Esse “evangelho” tinha um título interminável, como era comum no fim do século 18: “Compilação das leis constitutivas das colônias inglesas, confederadas sob a denominação de Estados Unidos da América Setentrional“.
Com muito custo, valendo-se de um dicionário e da ajuda de amigos poliglotas, o militar conhecido como Tiradentes foi metabolizando o ideário republicano e democrático que guiara a emancipação dos EUA e se pôs a pregá-lo, sem muita preocupação em ser discreto, no que então era a cidade mais opulenta (ainda que ameaçada pela decadência) de Minas e do Brasil.
A relação íntima do alferes com esse livro curioso, hoje preservado no Museu da Inconfidência, é um dos muitos detalhes vívidos de sua trajetória em “O Tiradentes”, nova biografia do rebelde mineiro escrita pelo jornalista Lucas Figueiredo.
A documentação da época permitiu reconstituir detalhes como os móveis que havia na casa de fazenda onde Joaquim (como é chamado pelo autor) cresceu, os entreveiros que teve com os poderosos quando ainda era só um soldado perseguindo salteadores na serra da Mantiqueira e sua participação, ao mesmo tempo corajosa e desatinada, no movimento conhecido como Inconfidência ou Conjuração Mineira.
Do ponto de vista do leitor moderno, esse último ponto chama a atenção: o alferes não tinha o menor pudor de conclamar mineiros e cariocas (já que viajava sempre ao Rio) a se livrar do jugo português, seja na estrada, seja em lugares públicos.
“Tiradentes adotou uma estratégia radical, sem deixar uma porta aberta para recuo. Essa era uma característica dele: a ousadia e o destemor temperados pela falta de juízo. Ele sabia que eram altas as chances de ser punido, mas pagou para ver.

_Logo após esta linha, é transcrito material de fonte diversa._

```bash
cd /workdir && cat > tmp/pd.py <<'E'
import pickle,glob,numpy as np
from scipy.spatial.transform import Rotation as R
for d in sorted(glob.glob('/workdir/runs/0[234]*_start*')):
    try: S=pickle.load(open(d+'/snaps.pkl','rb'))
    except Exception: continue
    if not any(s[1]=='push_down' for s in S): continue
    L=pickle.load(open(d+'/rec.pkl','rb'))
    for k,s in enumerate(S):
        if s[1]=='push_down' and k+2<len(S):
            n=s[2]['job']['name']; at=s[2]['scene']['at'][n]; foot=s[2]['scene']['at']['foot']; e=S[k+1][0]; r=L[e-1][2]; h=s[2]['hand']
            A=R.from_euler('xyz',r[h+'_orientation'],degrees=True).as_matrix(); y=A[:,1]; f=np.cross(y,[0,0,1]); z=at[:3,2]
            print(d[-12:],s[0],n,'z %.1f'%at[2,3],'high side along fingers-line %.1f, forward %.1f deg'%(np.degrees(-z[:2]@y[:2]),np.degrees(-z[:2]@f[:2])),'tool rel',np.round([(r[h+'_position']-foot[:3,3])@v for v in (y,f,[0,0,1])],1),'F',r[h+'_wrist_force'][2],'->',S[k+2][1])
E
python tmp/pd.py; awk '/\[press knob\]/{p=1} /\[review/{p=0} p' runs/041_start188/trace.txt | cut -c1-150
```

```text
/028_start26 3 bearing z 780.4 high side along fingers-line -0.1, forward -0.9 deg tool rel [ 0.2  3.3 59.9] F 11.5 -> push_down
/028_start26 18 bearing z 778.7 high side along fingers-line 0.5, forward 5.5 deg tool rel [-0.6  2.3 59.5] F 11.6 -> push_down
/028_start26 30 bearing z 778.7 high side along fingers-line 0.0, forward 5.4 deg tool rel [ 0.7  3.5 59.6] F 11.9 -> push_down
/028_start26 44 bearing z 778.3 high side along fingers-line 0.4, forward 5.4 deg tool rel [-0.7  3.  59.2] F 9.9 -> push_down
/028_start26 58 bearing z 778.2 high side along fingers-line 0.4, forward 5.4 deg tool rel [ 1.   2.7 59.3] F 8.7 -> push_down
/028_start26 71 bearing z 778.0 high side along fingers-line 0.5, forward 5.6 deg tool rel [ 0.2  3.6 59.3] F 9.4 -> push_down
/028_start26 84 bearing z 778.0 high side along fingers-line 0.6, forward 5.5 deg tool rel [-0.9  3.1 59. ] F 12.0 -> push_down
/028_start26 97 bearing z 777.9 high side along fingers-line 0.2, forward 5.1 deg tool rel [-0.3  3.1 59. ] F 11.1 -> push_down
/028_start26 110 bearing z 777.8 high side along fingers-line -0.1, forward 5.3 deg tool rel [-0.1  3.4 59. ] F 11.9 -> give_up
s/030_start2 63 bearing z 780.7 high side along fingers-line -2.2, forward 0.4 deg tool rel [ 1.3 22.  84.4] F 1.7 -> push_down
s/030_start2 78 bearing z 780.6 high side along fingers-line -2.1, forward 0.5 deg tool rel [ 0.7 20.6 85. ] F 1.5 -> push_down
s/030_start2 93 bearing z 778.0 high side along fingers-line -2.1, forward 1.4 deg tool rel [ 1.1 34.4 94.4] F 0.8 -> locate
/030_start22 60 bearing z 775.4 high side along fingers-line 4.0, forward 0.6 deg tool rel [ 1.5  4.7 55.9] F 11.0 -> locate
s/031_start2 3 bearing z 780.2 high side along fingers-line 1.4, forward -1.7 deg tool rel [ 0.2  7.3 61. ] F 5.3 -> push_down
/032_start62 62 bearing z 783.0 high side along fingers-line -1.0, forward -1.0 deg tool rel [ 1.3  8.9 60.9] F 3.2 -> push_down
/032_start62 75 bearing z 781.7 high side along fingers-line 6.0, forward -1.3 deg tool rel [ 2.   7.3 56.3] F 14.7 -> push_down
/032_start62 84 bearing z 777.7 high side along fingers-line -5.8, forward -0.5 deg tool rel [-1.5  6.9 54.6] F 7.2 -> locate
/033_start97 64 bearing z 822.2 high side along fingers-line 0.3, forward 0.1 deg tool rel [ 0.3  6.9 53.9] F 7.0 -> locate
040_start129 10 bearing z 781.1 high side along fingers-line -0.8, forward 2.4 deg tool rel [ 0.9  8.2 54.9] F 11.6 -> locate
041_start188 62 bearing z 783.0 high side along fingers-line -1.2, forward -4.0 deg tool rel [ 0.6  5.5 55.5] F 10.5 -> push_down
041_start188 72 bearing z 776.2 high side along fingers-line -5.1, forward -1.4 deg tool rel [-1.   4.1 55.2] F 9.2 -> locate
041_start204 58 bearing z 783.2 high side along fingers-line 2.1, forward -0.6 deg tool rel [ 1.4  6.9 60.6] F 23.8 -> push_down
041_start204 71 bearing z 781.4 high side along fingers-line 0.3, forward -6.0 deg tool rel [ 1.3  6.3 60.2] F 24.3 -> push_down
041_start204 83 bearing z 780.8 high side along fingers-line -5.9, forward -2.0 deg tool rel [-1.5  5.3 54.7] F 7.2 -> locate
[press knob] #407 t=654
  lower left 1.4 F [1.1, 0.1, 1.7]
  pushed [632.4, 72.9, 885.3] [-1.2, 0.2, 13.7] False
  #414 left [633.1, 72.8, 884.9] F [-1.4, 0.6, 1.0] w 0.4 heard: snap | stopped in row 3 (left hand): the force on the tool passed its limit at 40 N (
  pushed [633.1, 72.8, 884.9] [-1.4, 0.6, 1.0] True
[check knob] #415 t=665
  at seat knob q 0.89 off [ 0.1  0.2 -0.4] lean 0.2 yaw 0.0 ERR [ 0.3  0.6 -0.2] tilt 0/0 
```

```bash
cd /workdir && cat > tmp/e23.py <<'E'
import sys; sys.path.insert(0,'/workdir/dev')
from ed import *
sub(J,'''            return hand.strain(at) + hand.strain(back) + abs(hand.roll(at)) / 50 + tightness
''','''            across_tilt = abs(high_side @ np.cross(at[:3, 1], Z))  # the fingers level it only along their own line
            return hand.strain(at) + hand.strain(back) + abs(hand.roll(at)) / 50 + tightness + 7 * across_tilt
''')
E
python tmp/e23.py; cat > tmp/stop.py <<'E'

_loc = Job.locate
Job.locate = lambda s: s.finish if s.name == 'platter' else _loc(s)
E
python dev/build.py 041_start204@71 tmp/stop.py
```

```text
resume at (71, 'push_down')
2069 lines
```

Por outro lado, se a conjuração tivesse vingado, seria em boa parte graças a seu trabalho”, contou Figueiredo à Folha.
A transformação do oficial da cavalaria colonial (o chamado regimento dos Dragões) em revolucionário foi uma mistura curiosa do pessoal com o político. Em comum com outros inconfidentes (vários dos quais de status social bem mais elevado), Joaquim tinha a insatisfação com suas oportunidades profissionais e econômicas.
Apesar de ter passado mais de dez anos nos Dragões, recebendo comandos regionais e missões importantes, continuava com a patente e com o salário originais, sem conseguir amealhar patrimônio de nota.
As redes corruptas de compadrio, a inflexibilidade na cobrança de impostos por parte da Coroa e a proibição de uma série de atividades econômicas no Brasil pareciam drenar as oportunidades da população mineira, que já se aproximava de meio milhão de habitantes graças à corrida do ouro na região. (Tiradentes gostava de bradar aos quatro ventos os resultados de um censo pioneiro de Minas, como argumento em favor da ideia de que a região poderia ficar independente sem grandes problemas.)
Esse ponto -a preocupação com as oportunidades perdidas por causa da dominação colonial- era algo que aproximava os revoltosos mineiros de suas contrapartes americanas.
“Havia uma insatisfação comum de fundo econômico, mais especificamente relacionada à voracidade fiscal de Londres e Lisboa. Mas os revoltosos de ambas as colônias também desejavam se livrar das amarras comerciais impostas pelos respectivos reinos para explorar as potencialidades da terra onde viviam. Não foi à toa que a cúpula da Conjuração Mineira tentou copiar o modelo americano em diversos aspectos, como a opção pela república e a busca de financiadores entre grandes comerciantes da França”, diz Figueiredo.
O livro ao mesmo tempo relativiza e confirma, em parte, a visão de Tiradentes como “Cristo” ou “santo” (evitando ao máximo incriminar os companheiros, acabou sendo o único executado entre os conjurados). Essa disposição para ser bode expiatório pode estar ligada aos dois anos passados em regime de solitária e à doutrinação religiosa a que foi submetido durante o cárcere.
Esquecido durante meio século, o alferes foi reabilitado pelo movimento republicano no século 19 e ganhou natureza política polimórfica, sendo usado como símbolo tanto pela PM de Minas quanto por grupos da esquerda armada durante a ditadura militar.
“É sempre assim: toda vez que nos vemos em uma sinuca de bico, sejamos de direita, de centro ou de esquerda, recorremos a Tiradentes para tentar explicar o Brasil e os brasileiros. De certa forma, sua figura complexa é o reflexo de uma nação difícil de ser explicada”, afirma o biógrafo Figueiredo.